SALAIRE - SANCTIONS PéCUNIAIRES - 21.06.2024

Des sanctions pécuniaires interdites…

Les juges apportent des précisions sur 2 cas de sanctions pécuniaires.

Du fait de l’exclusion d’une formation

Une retenue/salaire. Les stewards d’une compagnie aérienne doivent suivre une formation dans le cadre de celles conditionnant l’exercice d’une activité ou d’une fonction en application de dispositions légales et réglementaires, constituant donc un temps de travail effectif devant être rémunéré comme tel (C. trav. art. L 6321-2) . Par décision unilatérale, la compagnie en interdit l’accès à ceux ayant plus de 10 min. de retard ou ne disposant pas d’une documentation à jour, et opère ensuite une retenue sur salaire à hauteur de la journée de formation non effectuée. Les salariés contestent cette retenue.

Un rappel des principes. Les juges rappellent d’abord que (Cass. soc. 20‑3‑2024 n° 22-20.569)  :

  • l’employeur est tenu de fournir sa rémunération au salarié se tenant à sa disposition (C. trav. art. L 3121-1)  ;
  • les sanctions pécuniaires sont interdites (C. trav. art. L 1331-2)  ;
  • la retenue sur salaire opérée par l’employeur en raison de l’absence du salarié est possible si elle est calculée à proportion de la durée de l’absence imputable au salarié (Cass. soc. 21‑3‑2012 n° 10-21.097) .

Et une sanction jugée illicite. Les juges ayant constaté que l’interdiction d’accéder à la formation au-delà d’un retard de 10 min. résultait d’une décision unilatérale de l’employeur alors que le salarié se tenait à sa disposition, et que l’employeur ne produisait aucun élément permettant d’établir que le retard de plus de 10 min. d’un participant faisait obstacle au déroulement de la journée de formation, ils ont pu en conclure que la retenue sur salaire opérée par l’employeur constituait une discrimination pécuniaire prohibée.

En pratique. Si les conditions de suivi de la formation imposées par l’employeur ne sont pas justifiées par un objectif légitime, la retenue de la journée de salaire correspondant à la formation non suivie est une sanction pécuniaire prohibée.
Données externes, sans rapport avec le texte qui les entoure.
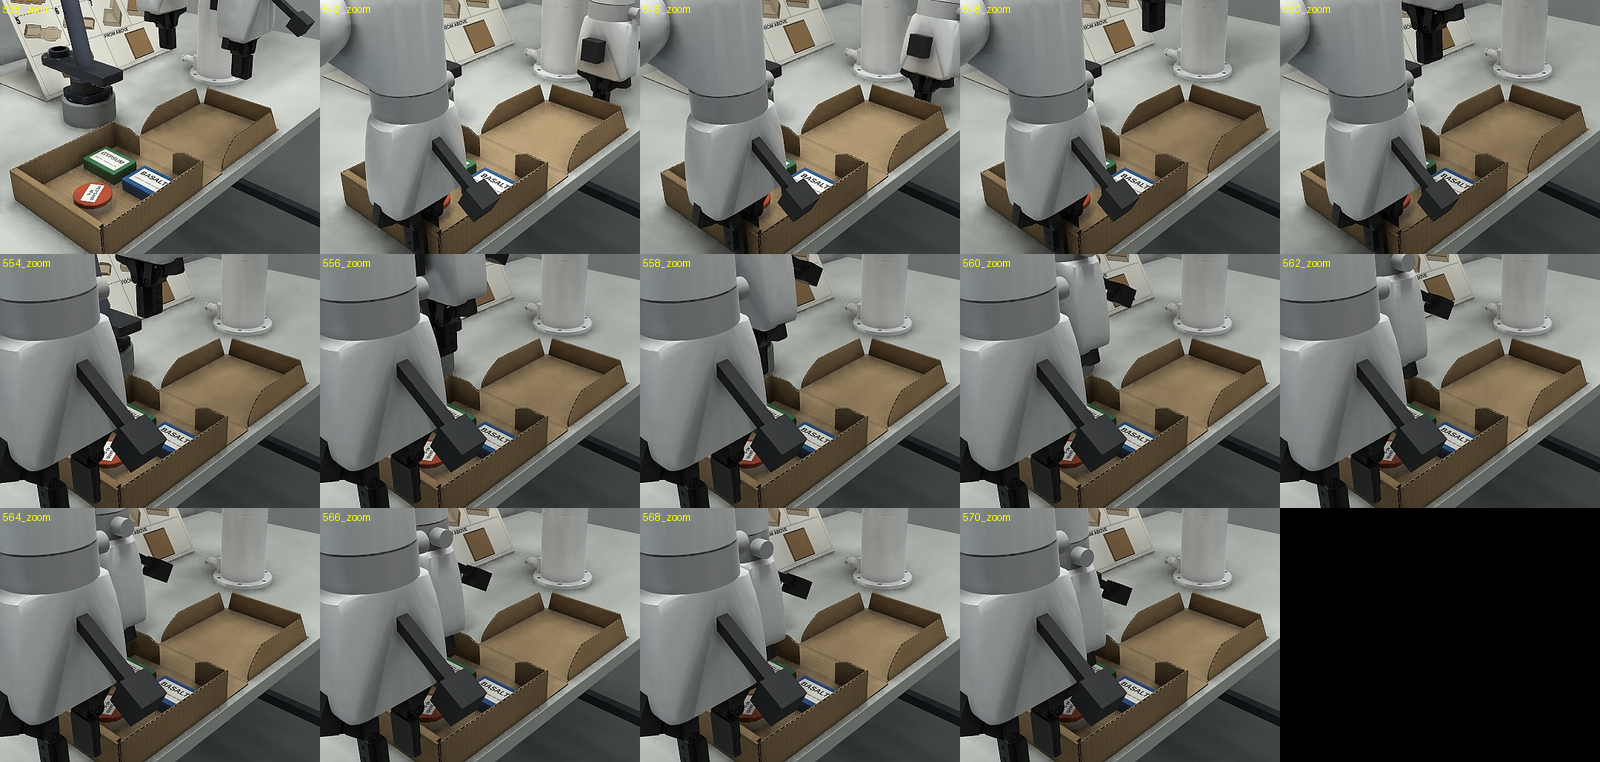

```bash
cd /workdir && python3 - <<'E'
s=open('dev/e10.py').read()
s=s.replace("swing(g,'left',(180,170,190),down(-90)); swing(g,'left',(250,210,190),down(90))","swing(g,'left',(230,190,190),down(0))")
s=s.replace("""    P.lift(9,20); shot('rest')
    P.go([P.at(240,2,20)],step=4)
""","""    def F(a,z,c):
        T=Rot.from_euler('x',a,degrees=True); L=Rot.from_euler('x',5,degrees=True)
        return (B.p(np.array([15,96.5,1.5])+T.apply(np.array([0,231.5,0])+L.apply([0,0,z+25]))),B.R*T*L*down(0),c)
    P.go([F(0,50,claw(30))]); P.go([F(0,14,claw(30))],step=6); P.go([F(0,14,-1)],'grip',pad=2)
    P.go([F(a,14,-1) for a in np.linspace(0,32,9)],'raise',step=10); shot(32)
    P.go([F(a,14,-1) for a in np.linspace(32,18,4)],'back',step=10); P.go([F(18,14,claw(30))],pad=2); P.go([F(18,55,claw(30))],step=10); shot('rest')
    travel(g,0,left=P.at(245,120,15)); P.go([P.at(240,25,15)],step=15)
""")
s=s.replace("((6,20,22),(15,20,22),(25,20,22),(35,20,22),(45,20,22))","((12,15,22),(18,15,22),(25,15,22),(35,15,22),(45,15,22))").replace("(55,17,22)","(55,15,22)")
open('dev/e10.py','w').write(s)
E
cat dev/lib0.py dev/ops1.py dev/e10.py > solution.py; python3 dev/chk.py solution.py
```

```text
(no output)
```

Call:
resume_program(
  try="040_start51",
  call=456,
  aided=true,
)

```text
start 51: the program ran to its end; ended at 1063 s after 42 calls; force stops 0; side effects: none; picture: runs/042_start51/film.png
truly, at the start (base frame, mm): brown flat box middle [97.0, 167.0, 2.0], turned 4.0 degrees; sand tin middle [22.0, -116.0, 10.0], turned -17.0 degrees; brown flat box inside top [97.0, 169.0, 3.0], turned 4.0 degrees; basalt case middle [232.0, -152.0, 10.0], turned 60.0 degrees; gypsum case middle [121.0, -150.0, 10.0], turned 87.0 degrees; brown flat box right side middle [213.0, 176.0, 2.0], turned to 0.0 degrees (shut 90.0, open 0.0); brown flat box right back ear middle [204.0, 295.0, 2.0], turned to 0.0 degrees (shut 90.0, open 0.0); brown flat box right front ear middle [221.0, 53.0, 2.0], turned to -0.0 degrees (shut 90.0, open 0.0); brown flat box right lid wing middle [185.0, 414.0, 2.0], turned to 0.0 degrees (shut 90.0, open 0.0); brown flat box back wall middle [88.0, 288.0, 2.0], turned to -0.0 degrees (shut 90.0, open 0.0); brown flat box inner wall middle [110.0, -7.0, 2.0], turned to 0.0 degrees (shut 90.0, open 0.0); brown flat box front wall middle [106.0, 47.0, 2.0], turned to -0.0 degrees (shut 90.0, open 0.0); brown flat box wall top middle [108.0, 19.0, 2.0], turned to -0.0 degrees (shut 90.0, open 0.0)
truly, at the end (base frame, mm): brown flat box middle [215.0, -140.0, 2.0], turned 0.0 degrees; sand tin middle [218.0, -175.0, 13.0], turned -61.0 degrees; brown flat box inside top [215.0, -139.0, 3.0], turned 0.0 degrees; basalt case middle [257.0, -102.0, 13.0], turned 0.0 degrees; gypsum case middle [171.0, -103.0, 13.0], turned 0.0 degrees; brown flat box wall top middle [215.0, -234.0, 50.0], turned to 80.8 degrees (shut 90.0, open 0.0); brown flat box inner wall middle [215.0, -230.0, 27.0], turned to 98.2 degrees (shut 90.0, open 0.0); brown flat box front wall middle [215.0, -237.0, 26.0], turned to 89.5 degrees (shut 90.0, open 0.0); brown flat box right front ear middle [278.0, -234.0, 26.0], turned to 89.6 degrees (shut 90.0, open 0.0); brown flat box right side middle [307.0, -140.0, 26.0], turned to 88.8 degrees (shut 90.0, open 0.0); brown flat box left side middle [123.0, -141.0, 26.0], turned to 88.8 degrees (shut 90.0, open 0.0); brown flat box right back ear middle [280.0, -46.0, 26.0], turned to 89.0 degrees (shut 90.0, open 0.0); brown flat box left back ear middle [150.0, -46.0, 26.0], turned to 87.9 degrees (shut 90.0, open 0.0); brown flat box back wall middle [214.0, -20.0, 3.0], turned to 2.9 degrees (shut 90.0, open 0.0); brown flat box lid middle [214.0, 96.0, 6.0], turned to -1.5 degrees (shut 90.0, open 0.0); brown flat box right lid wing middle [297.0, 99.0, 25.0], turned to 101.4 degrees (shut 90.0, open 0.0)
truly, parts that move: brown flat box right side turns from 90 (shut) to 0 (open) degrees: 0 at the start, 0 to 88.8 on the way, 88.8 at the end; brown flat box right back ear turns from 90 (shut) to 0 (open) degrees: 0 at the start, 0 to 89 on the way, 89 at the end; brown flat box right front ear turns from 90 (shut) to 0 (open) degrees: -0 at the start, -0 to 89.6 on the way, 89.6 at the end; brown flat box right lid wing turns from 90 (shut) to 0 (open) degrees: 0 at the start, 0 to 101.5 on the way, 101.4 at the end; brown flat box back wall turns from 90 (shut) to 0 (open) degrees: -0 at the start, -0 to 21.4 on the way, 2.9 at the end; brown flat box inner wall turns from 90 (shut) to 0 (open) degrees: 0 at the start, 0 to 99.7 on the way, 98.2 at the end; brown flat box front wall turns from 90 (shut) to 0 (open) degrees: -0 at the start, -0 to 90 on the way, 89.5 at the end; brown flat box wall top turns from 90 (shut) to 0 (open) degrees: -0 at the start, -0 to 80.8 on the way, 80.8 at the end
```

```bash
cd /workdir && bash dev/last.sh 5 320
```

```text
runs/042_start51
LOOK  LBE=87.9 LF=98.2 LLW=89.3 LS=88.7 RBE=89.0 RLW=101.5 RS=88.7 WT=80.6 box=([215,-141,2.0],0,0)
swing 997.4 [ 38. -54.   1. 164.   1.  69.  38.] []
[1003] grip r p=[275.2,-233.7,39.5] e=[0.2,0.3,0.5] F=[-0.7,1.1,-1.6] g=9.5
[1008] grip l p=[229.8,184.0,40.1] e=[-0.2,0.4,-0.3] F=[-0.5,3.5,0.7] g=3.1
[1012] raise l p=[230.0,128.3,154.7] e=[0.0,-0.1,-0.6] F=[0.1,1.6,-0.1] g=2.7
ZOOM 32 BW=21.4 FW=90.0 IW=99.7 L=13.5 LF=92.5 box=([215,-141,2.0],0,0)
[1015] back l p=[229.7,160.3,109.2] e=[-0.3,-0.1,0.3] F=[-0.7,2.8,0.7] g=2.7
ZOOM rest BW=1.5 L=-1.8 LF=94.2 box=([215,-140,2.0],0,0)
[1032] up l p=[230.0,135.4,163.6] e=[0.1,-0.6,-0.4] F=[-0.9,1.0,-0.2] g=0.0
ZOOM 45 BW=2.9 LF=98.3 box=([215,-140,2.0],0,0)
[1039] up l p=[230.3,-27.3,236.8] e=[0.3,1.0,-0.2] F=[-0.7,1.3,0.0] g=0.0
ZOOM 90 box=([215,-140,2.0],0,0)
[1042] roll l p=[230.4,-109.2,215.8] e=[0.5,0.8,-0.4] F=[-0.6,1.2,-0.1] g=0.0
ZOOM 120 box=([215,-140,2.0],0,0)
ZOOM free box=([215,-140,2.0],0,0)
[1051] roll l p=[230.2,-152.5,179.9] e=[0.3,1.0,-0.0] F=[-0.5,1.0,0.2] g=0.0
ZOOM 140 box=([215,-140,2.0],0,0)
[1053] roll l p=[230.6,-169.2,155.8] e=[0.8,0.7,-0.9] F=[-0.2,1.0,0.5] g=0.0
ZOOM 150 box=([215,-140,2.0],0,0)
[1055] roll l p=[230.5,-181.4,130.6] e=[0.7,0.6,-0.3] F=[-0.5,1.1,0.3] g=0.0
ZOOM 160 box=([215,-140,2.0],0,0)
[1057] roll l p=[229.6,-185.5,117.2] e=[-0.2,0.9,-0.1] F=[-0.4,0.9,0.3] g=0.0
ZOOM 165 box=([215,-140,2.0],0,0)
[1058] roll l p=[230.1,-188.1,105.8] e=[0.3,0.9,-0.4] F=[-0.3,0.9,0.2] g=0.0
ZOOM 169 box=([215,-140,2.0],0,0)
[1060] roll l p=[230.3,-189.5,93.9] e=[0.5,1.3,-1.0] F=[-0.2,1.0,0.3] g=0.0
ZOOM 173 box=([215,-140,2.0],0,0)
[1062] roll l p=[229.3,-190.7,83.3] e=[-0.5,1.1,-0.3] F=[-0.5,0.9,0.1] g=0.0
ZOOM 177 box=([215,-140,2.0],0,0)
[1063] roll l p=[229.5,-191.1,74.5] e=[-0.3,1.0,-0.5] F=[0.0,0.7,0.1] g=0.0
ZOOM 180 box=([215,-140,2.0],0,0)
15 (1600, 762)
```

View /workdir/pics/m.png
Du fait du comportement d’un trader

Le « bonus récupérable ». Dans les établissements de crédit, la rémunération variable peut, en tout ou partie, être réduite ou donner lieu à restitution, en fonction notamment du comportement ou des agissements du salarié, définis par les établissements, en considération des pertes sérieuses qu’ils peuvent occasionner, de l’implication de l’intéressé dans les agissements en cause, et du défaut de respect des exigences d’honorabilité et de compétence (C. mon. et fin. art. L 511-84 et R 511-24) .

Les faits. Dans cette affaire, l’employeur refuse de verser une partie de sa rémunération variable différée à un cadre de haut niveau qu’il a licencié pour faute grave du fait de son comportement inapproprié à l’égard de plusieurs collaboratrices, qu’il a qualifié de « harcèlement sexuel ». Pour lui, le comportement inapproprié du salarié relevait du manque d’honorabilité et de déontologie visé par la loi et la réglementation interne justifiant le non-versement de la rémunération variable.

En pratique. Ici, la rémunération variable se composait de plusieurs parties dont le paiement était différé sur 3 ans par tiers, notamment si la condition de performance était respectée. Selon le règlement de la banque sur les rémunérations variables, le comportement professionnel à risque était défini comme « tout comportement dans le cadre des fonctions inapproprié et dommageable pour la société en violation avec la loi et ses filiales, et/ou les normes professionnelles applicables à son activité sur la période d’acquisition (non-respect des règles de gouvernance et/ou de déontologie et/ou des procédures) » .

La solution. Les juges ne valident pas la réduction de la rémunération variable par l’employeur : les normes d’honorabilité et de compétence prévues par les textes, et dont le non-respect peut permettre de ne pas verser tout ou partie de la rémunération variable, doivent s’entendre des règles professionnelles en lien direct et étroit avec l’activité professionnelle d’investissement à risques (Cass. soc. 13‑3‑2024 n° 22-20.970) .

Conseil. La loi visant la limitation des prises de risques excessives dans les établissements bancaires, est retenu un périmètre strict d’application des textes qui ne prive pas d’effet l’interdiction des sanctions pécuniaires (C. trav. art. L 1331-2) . Par ailleurs, les aménagements de ce régime par la loi Pacte ne devraient pas, à notre avis, modifier cette interprétation.

Les sanctions pécuniaires sont interdites : il n’est possible ni d’exclure un salarié d’une formation et de ne pas rémunérer cette absence, ni d’appliquer la règle de réduction de rémunération variable d’un trader pour son comportement sans lien avec son activité.